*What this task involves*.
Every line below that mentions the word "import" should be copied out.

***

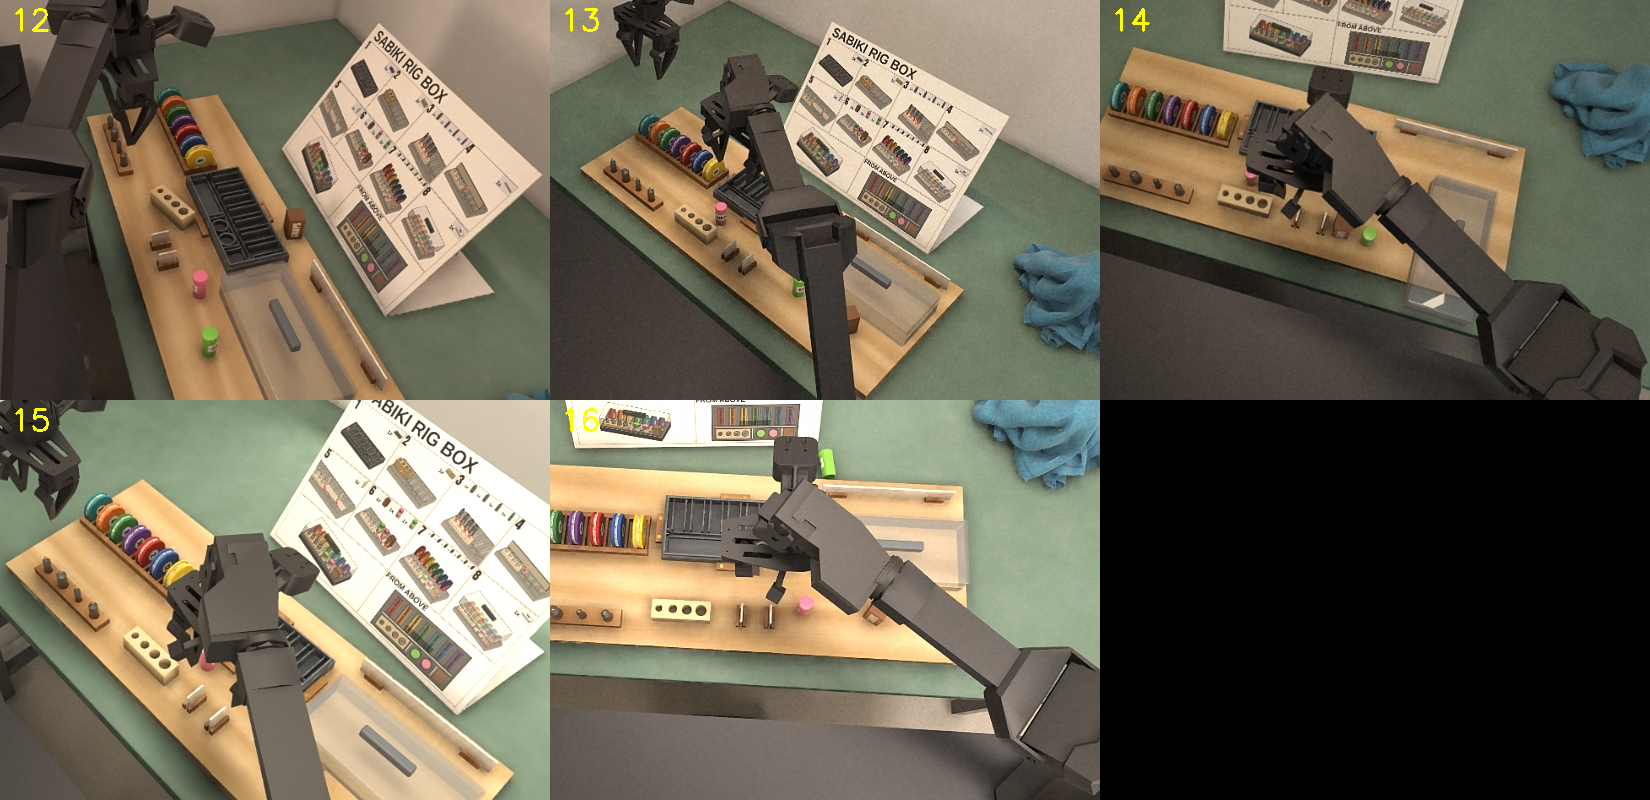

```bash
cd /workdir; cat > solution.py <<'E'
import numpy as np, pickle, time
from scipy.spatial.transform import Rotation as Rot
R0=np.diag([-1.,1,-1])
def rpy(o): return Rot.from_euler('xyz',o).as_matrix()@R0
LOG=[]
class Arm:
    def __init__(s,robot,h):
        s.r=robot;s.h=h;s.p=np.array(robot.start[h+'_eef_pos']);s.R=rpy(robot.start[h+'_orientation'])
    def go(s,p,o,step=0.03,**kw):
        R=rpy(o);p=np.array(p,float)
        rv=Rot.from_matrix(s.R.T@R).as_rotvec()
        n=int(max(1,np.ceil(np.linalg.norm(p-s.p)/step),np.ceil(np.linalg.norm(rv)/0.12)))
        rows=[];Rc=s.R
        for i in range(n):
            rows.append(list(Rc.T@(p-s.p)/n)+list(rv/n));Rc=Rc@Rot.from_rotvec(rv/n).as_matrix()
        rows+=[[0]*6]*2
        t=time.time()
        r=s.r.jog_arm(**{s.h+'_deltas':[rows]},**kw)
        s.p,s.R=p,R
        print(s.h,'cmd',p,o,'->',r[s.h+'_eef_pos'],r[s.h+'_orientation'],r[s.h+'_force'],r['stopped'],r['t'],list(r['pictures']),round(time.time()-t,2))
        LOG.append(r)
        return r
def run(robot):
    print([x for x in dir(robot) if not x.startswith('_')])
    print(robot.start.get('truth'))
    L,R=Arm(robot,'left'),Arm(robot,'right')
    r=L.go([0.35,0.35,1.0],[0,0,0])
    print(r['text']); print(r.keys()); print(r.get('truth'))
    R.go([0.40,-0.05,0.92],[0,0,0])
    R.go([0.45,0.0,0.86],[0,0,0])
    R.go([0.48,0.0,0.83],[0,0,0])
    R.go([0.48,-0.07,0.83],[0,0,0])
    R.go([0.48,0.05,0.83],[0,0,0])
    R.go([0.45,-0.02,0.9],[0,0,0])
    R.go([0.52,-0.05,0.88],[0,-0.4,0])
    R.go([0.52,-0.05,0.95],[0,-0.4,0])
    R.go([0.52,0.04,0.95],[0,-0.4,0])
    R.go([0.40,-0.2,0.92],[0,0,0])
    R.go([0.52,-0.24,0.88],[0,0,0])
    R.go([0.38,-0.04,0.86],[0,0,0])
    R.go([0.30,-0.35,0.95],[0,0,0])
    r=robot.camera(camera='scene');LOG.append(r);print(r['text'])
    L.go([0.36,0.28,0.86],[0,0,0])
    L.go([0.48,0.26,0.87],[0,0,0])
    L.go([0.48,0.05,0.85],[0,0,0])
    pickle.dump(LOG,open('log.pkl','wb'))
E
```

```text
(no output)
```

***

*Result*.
import numpy as np, pickle, time
from scipy.spatial.transform import Rotation as Rot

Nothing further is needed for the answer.